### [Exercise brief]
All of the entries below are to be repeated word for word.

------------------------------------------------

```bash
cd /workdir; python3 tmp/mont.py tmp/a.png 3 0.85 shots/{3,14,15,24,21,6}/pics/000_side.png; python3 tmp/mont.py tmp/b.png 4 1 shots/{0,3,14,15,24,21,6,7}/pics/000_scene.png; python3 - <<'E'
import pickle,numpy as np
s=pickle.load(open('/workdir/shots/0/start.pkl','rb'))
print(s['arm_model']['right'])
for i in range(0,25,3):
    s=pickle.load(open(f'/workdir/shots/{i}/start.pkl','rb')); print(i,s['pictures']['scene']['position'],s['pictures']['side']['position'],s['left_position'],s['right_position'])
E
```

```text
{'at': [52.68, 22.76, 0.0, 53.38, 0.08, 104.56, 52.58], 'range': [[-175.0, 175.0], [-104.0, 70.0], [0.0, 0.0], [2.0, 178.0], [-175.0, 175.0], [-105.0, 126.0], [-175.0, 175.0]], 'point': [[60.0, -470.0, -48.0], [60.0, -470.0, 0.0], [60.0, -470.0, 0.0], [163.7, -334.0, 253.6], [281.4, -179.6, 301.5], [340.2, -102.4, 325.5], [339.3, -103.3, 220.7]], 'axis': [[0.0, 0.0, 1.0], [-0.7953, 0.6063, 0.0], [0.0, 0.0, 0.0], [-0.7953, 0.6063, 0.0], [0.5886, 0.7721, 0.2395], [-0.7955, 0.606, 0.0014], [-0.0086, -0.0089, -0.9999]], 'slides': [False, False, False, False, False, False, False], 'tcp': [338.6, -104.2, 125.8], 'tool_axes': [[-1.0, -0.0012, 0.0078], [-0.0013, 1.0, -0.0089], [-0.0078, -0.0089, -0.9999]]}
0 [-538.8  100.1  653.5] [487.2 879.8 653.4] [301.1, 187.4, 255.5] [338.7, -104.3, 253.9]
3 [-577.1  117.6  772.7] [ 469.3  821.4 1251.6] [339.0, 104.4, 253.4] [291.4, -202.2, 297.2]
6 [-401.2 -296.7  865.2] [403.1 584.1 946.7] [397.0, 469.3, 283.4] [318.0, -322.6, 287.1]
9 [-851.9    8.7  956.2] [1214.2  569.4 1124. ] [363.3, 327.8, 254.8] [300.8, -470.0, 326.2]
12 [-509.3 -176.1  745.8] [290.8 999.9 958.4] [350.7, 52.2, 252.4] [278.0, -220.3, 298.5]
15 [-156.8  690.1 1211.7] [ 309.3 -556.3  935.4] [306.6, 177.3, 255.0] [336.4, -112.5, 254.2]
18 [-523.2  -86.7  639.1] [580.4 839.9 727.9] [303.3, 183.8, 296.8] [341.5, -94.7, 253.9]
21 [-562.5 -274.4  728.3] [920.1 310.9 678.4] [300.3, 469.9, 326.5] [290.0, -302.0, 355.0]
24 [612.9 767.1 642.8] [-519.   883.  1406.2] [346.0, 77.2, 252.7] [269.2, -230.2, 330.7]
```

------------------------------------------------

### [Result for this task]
```bash
cd /workdir; python3 tmp/mont.py tmp/a.png 3 0.85 shots/{3,14,15,24,21,6}/pics/000_side.png; python3 tmp/mont.py tmp/b.png 4 1 shots/{0,3,14,15,24,21,6,7}/pics/000_scene.png; python3 - <<'E'
import pickle,numpy as np
s=pickle.load(open('/workdir/shots/0/start.pkl','rb'))
print(s['arm_model']['right'])
for i in range(0,25,3):
    s=pickle.load(open(f'/workdir/shots/{i}/start.pkl','rb')); print(i,s['pictures']['scene']['position'],s['pictures']['side']['position'],s['left_position'],s['right_position'])
E
```

```text
{'at': [52.68, 22.76, 0.0, 53.38, 0.08, 104.56, 52.58], 'range': [[-175.0, 175.0], [-104.0, 70.0], [0.0, 0.0], [2.0, 178.0], [-175.0, 175.0], [-105.0, 126.0], [-175.0, 175.0]], 'point': [[60.0, -470.0, -48.0], [60.0, -470.0, 0.0], [60.0, -470.0, 0.0], [163.7, -334.0, 253.6], [281.4, -179.6, 301.5], [340.2, -102.4, 325.5], [339.3, -103.3, 220.7]], 'axis': [[0.0, 0.0, 1.0], [-0.7953, 0.6063, 0.0], [0.0, 0.0, 0.0], [-0.7953, 0.6063, 0.0], [0.5886, 0.7721, 0.2395], [-0.7955, 0.606, 0.0014], [-0.0086, -0.0089, -0.9999]], 'slides': [False, False, False, False, False, False, False], 'tcp': [338.6, -104.2, 125.8], 'tool_axes': [[-1.0, -0.0012, 0.0078], [-0.0013, 1.0, -0.0089], [-0.0078, -0.0089, -0.9999]]}
0 [-538.8  100.1  653.5] [487.2 879.8 653.4] [301.1, 187.4, 255.5] [338.7, -104.3, 253.9]
3 [-577.1  117.6  772.7] [ 469.3  821.4 1251.6] [339.0, 104.4, 253.4] [291.4, -202.2, 297.2]
6 [-401.2 -296.7  865.2] [403.1 584.1 946.7] [397.0, 469.3, 283.4] [318.0, -322.6, 287.1]
9 [-851.9    8.7  956.2] [1214.2  569.4 1124. ] [363.3, 327.8, 254.8] [300.8, -470.0, 326.2]
12 [-509.3 -176.1  745.8] [290.8 999.9 958.4] [350.7, 52.2, 252.4] [278.0, -220.3, 298.5]
15 [-156.8  690.1 1211.7] [ 309.3 -556.3  935.4] [306.6, 177.3, 255.0] [336.4, -112.5, 254.2]
18 [-523.2  -86.7  639.1] [580.4 839.9 727.9] [303.3, 183.8, 296.8] [341.5, -94.7, 253.9]
21 [-562.5 -274.4  728.3] [920.1 310.9 678.4] [300.3, 469.9, 326.5] [290.0, -302.0, 355.0]
24 [612.9 767.1 642.8] [-519.   883.  1406.2] [346.0, 77.2, 252.7] [269.2, -230.2, 330.7]
```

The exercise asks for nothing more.